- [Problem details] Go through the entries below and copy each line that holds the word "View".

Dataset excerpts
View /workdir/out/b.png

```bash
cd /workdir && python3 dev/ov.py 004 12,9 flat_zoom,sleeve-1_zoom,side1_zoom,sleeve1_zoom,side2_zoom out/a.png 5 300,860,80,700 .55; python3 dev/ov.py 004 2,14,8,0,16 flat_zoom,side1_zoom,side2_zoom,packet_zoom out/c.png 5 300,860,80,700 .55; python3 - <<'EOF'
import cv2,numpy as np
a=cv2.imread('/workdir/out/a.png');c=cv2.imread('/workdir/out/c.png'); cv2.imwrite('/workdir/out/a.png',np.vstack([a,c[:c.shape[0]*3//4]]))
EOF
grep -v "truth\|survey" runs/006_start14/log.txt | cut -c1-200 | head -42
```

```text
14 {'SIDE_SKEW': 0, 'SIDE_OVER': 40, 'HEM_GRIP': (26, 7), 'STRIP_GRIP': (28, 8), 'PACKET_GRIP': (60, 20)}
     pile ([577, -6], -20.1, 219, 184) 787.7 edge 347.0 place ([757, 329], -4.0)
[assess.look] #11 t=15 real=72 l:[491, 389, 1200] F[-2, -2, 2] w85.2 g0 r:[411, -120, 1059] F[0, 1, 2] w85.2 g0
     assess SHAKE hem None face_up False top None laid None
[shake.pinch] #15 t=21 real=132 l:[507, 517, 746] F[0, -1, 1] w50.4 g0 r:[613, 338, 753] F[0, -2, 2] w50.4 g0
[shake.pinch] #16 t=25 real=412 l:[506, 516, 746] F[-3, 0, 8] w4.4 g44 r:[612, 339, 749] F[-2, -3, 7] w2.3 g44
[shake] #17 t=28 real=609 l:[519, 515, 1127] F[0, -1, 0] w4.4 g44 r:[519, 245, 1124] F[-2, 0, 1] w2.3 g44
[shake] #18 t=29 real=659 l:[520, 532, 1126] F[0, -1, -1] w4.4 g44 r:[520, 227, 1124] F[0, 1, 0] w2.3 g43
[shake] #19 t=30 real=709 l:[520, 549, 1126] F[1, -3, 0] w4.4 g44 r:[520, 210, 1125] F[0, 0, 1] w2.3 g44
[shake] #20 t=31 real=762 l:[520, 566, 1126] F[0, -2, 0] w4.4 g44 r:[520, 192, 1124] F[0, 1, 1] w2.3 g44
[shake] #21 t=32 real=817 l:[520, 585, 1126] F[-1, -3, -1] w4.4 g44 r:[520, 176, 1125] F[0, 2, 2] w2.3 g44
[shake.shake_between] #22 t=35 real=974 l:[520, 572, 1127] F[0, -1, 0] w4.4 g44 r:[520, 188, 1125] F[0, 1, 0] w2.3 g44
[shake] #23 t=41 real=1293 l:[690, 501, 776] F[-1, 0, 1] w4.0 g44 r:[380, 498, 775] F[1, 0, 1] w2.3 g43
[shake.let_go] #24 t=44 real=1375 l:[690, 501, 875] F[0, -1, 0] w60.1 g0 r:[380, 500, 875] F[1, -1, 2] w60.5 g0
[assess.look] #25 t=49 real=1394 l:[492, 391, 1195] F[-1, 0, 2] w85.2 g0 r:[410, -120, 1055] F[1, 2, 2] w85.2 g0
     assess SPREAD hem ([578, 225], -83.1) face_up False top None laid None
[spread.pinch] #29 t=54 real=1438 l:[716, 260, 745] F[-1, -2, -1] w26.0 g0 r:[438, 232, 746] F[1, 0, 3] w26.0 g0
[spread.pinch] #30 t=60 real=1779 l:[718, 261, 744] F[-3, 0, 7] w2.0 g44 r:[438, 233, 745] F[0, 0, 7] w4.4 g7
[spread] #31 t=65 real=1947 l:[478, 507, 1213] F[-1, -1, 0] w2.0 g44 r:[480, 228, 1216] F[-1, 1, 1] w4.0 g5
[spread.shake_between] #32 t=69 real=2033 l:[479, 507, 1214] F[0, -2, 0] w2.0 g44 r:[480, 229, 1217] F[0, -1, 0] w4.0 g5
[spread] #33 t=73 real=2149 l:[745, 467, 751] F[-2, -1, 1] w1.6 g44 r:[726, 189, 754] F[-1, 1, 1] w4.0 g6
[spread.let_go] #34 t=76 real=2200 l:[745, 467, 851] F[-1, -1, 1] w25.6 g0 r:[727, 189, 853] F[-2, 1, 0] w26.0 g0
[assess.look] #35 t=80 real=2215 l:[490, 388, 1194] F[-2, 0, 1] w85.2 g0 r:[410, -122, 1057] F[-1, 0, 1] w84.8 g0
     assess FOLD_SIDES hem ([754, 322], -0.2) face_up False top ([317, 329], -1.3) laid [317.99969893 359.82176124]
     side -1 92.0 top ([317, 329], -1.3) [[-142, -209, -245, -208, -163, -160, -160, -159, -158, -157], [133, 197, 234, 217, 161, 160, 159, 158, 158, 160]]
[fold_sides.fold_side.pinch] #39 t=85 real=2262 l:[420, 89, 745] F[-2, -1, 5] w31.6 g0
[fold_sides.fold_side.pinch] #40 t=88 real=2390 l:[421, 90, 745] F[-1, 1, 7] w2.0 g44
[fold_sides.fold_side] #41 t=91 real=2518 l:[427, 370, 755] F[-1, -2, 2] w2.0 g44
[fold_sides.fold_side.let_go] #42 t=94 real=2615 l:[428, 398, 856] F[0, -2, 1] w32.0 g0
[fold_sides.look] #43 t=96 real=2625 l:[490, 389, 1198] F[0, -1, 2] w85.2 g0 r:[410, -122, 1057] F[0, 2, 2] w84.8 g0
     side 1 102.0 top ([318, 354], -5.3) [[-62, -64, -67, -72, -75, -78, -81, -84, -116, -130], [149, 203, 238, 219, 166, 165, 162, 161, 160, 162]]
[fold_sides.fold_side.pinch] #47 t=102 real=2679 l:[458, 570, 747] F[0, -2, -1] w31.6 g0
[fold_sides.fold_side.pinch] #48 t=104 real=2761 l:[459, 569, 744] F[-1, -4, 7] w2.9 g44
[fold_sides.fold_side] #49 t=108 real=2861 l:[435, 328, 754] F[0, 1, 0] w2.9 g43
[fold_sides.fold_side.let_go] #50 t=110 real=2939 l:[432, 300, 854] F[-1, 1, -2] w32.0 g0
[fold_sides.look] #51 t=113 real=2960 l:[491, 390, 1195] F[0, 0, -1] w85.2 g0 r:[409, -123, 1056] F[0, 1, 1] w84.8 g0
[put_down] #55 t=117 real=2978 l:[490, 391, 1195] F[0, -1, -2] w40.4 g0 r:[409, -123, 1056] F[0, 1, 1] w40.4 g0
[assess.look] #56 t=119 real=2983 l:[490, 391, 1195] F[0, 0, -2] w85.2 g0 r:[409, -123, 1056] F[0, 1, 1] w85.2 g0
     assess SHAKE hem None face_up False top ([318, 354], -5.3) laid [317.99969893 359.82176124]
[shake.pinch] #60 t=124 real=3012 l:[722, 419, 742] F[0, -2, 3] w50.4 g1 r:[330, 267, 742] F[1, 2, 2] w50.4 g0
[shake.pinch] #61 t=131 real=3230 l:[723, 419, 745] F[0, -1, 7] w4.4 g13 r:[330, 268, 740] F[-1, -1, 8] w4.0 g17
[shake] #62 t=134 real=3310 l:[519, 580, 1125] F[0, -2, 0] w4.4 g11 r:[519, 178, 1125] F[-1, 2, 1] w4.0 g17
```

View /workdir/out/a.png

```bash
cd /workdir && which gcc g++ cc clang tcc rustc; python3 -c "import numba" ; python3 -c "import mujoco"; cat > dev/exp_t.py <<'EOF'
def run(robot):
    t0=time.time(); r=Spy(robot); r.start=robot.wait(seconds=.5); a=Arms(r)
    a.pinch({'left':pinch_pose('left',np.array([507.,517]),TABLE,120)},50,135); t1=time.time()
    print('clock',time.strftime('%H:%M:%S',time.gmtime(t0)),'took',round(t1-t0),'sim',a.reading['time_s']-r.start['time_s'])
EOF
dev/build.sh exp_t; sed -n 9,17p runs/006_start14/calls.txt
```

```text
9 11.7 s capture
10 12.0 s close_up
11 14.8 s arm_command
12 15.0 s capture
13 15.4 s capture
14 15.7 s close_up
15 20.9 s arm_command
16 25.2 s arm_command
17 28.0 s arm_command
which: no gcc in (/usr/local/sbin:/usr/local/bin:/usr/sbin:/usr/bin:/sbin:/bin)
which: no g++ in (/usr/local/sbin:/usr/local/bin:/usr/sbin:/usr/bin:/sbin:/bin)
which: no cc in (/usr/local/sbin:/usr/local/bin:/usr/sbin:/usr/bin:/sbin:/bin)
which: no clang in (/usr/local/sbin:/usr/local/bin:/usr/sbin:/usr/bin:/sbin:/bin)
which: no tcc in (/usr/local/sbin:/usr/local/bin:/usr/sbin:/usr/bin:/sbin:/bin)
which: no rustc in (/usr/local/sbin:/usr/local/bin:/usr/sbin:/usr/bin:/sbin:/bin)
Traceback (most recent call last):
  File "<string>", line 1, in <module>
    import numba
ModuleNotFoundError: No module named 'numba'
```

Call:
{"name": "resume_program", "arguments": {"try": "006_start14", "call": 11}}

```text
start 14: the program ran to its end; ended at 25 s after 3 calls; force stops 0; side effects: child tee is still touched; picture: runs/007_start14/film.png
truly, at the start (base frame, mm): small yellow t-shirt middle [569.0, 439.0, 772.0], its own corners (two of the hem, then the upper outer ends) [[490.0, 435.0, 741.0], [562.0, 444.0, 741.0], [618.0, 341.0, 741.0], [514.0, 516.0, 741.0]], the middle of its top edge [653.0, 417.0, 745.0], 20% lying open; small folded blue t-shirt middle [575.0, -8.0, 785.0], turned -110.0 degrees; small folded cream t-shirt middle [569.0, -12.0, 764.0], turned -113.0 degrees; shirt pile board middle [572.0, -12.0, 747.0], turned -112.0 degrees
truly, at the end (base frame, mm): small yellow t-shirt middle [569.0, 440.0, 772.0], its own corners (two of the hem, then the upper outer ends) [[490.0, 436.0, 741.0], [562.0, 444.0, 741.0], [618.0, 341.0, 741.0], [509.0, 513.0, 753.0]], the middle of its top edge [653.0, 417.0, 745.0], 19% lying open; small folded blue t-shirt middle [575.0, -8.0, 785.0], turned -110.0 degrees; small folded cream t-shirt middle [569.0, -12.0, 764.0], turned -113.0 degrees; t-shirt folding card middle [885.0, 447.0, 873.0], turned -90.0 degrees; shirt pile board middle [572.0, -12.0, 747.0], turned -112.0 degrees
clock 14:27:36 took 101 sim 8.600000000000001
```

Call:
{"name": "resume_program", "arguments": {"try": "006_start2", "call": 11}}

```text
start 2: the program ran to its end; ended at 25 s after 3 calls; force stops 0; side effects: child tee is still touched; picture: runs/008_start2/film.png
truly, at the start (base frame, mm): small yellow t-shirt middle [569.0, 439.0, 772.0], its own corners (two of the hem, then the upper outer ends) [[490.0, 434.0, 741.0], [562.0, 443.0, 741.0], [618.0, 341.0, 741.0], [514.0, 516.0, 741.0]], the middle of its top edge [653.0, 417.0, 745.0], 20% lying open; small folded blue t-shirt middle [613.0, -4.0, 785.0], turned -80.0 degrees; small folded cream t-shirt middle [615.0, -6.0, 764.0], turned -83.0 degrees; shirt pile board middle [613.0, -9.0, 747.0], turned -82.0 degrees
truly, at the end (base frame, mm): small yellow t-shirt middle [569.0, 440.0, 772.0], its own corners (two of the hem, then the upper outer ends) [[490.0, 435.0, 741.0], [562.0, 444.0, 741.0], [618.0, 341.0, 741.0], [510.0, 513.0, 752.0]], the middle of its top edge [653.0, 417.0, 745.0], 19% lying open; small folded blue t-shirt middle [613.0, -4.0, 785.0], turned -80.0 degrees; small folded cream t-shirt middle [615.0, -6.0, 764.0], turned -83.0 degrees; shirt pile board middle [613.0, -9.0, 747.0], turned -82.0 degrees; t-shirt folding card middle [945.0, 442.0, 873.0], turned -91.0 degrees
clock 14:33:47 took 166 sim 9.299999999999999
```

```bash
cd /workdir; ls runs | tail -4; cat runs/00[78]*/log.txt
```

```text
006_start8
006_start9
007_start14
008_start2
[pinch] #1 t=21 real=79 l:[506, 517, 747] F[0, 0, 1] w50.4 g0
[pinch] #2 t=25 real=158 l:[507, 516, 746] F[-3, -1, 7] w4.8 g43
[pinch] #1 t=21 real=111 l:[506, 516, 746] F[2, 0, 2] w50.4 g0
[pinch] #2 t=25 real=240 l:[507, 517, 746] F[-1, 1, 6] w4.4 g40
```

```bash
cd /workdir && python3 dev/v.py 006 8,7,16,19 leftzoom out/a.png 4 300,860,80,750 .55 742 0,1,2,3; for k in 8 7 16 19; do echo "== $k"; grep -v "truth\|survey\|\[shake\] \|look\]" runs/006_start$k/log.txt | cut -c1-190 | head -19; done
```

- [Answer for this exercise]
View /workdir/out/b.png
View /workdir/out/a.png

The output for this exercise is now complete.